Sono sempre stato da ragazzo un appassionato lettore di Giovannino Guareschi e della sua serie di racconti su Don Camillo. Ricordo quella dolce frase con la quale inquadrava il luogo delle storie: quel paese lungo il fiume nella bassa padana. Ebbene pressappoco è così da noi: Scauri, quel paese bagnato dal mare, poco distante dal fiume, nella piana del Garigliano. Da noi il protagonista non è il corpulento e burbero Don Camillo ma Don Antonio, che possiede un cuore grande come il prete emiliano. La storia che raccontiamo non è frutto di fantasia ma cronaca di questi giorni. La piazza del paese a Scauri è quella di Santa Albina V.M. che nonostante si chiami ormai in tal modo qualcuno ostinatamente continua a chiamare Piazza Rotelli. Tutte le piazze dove si affacciano le chiese parrocchiali prendono nome dalla dedicazione delle stesse.
È nella piazza della cittadina turistica che tutto si affolla come da migliori tradizioni: l’edicola, i tavolini del bar, le panchine affollate da pensionati che, in tutte le ore del giorno, dissertano di politica, di costume e di vita cittadina. E negli orari non scolastici ragazzini che vanno in bicicletta o giocano a pallone. Ebbene questi ragazzini negli ultimi trenta anni sono stati considerati una presenza molesta da estirpare dalla piazza. Ed ecco la collocazione di vasi sui gradini della chiesa per non farli sedere e una bella fioriera di grandi dimensioni al centro della piazza in modo “da spezzare” il campo di gioco, e ogni tanto una bella sgridata per far capire loro che… è meglio che se ne andassero. Poi il 5 luglio arriva Don Antonio e nel suo messaggio di ingresso, dinanzi all’Arcivescovo che presiedeva Mons. Luigi Vari, si è rivolto a quei ragazzi direttamente per dire loro che sono i benvenuti, che sono amati e graditi e che non li farà giocare anche in chiesa soltanto perché potrebbero… farsi male.

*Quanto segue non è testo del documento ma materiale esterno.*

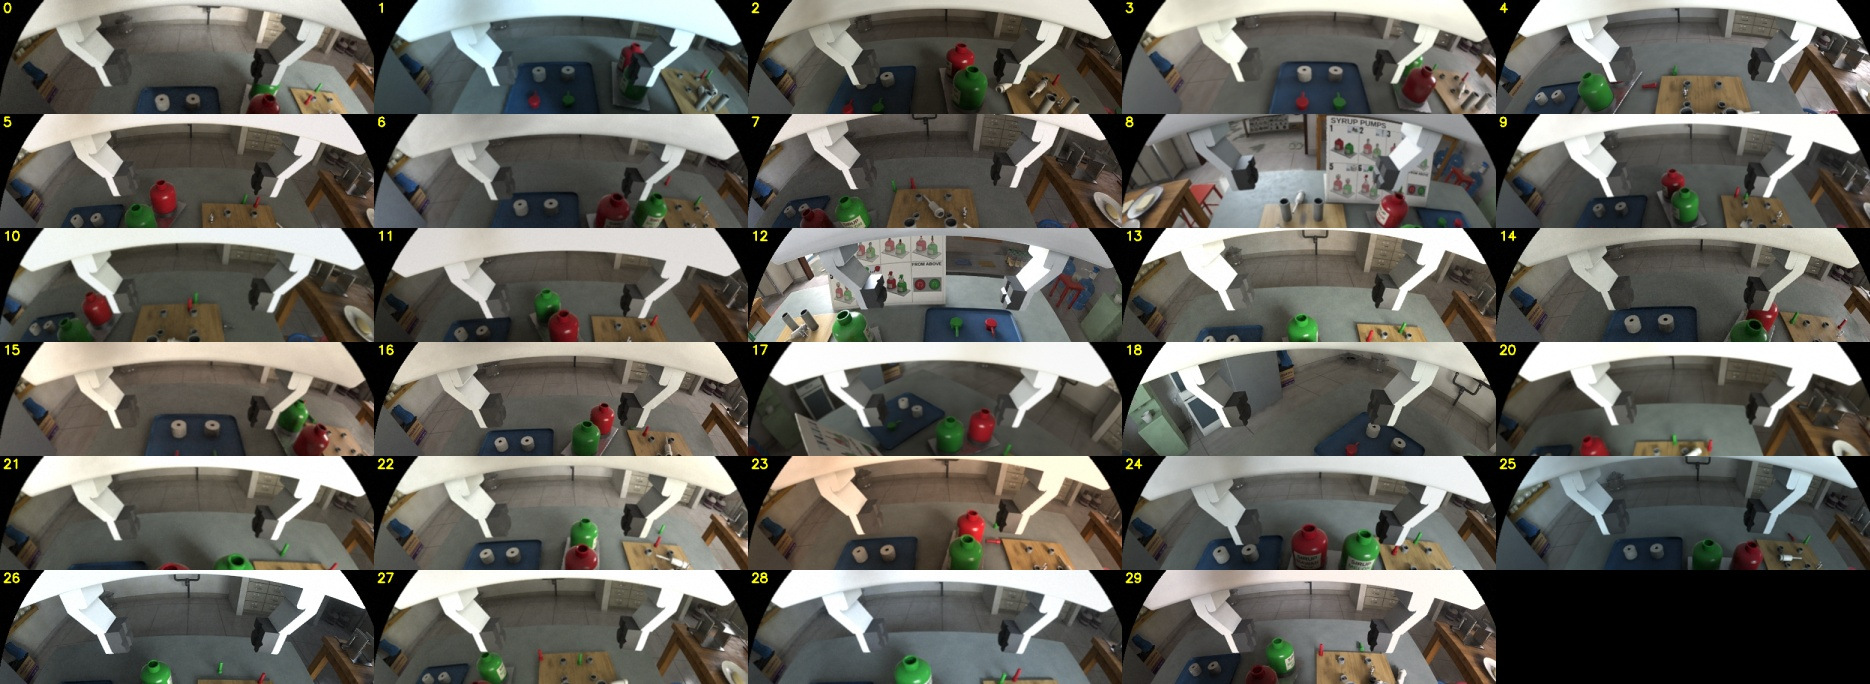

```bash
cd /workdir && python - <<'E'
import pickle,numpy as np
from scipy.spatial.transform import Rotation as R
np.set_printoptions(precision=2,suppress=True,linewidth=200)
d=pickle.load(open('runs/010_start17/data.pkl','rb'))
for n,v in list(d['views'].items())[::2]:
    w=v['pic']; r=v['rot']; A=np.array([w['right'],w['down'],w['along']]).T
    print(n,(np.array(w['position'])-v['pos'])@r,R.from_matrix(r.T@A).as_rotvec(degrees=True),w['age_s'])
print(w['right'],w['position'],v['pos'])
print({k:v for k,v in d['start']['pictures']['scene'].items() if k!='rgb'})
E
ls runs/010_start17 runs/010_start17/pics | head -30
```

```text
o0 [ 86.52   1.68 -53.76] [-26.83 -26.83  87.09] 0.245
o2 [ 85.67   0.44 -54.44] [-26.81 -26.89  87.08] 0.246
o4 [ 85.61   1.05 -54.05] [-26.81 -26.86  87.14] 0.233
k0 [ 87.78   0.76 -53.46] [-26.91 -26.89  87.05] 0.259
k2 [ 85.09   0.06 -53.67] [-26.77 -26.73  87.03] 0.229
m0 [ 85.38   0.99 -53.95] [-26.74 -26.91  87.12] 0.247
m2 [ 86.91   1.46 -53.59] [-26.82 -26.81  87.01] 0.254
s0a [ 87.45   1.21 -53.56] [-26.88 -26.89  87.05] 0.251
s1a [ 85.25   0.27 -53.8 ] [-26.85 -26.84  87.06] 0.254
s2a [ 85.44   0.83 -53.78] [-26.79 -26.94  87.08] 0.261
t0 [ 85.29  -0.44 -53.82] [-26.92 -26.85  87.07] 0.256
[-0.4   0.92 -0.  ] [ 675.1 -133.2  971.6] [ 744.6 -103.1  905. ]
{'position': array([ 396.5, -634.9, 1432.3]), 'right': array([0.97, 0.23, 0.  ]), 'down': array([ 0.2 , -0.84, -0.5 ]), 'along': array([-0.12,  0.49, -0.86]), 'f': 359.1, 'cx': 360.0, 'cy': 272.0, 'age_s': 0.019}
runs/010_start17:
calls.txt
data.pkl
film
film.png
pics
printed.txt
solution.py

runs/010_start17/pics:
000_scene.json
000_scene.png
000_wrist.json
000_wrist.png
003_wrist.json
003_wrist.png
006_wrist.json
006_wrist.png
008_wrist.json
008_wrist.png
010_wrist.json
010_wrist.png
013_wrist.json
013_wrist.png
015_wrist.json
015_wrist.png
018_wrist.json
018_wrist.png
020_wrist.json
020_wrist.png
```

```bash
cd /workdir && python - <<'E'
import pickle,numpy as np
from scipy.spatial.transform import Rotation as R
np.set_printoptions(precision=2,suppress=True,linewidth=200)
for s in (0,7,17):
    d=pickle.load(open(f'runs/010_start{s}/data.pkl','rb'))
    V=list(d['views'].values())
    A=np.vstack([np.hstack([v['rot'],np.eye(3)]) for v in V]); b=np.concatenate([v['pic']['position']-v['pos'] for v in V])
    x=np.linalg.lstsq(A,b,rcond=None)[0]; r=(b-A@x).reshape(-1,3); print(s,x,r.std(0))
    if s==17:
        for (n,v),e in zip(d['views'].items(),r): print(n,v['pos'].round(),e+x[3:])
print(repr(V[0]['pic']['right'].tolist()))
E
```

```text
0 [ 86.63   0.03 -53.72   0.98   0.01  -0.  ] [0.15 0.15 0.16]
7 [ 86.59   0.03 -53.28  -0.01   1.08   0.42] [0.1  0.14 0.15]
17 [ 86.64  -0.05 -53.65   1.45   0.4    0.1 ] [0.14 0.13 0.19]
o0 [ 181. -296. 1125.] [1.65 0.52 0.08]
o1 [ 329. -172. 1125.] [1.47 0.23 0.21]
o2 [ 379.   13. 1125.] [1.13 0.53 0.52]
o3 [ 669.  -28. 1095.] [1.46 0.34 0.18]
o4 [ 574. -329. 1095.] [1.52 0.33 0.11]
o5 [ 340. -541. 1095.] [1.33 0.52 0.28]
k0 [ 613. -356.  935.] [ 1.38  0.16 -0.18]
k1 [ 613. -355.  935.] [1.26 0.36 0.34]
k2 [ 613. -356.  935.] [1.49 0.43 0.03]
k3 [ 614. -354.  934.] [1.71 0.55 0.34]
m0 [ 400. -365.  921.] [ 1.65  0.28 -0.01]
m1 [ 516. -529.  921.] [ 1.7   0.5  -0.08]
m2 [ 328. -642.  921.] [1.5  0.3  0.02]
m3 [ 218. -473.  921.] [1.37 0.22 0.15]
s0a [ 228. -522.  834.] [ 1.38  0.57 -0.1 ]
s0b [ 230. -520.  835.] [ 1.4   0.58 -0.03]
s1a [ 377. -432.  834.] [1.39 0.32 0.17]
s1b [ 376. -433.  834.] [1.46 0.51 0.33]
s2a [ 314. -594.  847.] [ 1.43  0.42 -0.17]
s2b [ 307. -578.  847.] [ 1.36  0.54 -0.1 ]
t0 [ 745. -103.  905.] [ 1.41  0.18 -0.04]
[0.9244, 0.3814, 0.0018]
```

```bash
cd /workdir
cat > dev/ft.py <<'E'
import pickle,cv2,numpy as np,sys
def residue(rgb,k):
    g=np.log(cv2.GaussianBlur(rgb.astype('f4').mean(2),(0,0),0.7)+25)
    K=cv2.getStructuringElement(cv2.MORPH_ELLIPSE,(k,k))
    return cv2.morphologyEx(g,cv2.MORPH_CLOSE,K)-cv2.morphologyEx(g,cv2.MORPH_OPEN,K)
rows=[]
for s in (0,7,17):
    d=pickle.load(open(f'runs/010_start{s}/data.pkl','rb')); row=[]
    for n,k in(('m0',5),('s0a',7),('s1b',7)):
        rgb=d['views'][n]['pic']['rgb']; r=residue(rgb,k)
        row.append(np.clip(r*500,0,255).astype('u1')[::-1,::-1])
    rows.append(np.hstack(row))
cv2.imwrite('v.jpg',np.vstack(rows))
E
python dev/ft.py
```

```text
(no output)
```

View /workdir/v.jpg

È un terremoto che riporta Scauri all’età dell’oro. Scompaiono i dispetti e gli atti vandalici, la chiesa resta aperta sino a mezzanotte tutti i giorni, Don Antonio a volte esce fuori dal tempio e li invita tutti a consumare qualcosa con lui al bar. Nei giorni scorsi delle signore abitanti nei palazzi circostanti, seguendo le consuetudini degli ultimi decenni, si sono affacciate dai balconi e li hanno invitati sgarbatamente ad andarsene. Ma ora quei ragazzi hanno un “protettore” e corrono da lui a farsi sostenere. Il parroco esce in piazza e le rimprovera: “lasciateli stare, sono dei ragazzini, e poi tra poco vengo anche io a giocare a pallone con loro”. E il clima si rasserena come per incanto. La storia ha un finale dolcissimo: i ragazzi gli lasciano in chiesa un biglietto con su scritto “Don ti vogliamo bene”. E ora un appello al sindaco Gerardo Stefanelli: per favore quella fioriera non gradita la può far spostare dinanzi a qualcuna delle panchine collocate a lato, in tal modo che risistemando quella circolare ora rimossa, perché rotta, i frequentatori della piazza possono finalmente sedersi guardandosi negli occhi. È dura a settanta anni stare per ore in piedi aspettando che qualcuno si alzi. E, nel contempo, Don Antonio può giocare con i ragazzi, che sono i nostri ragazzi, i futuri cittadini di questo stupendo paese. Certamente San Giovanni Bosco dal regno dei cieli starà sorridendo guardando l’impegno di questo sacerdote che non è salesiano ma diocesano, però è veramente fico (parole dei ragazzi).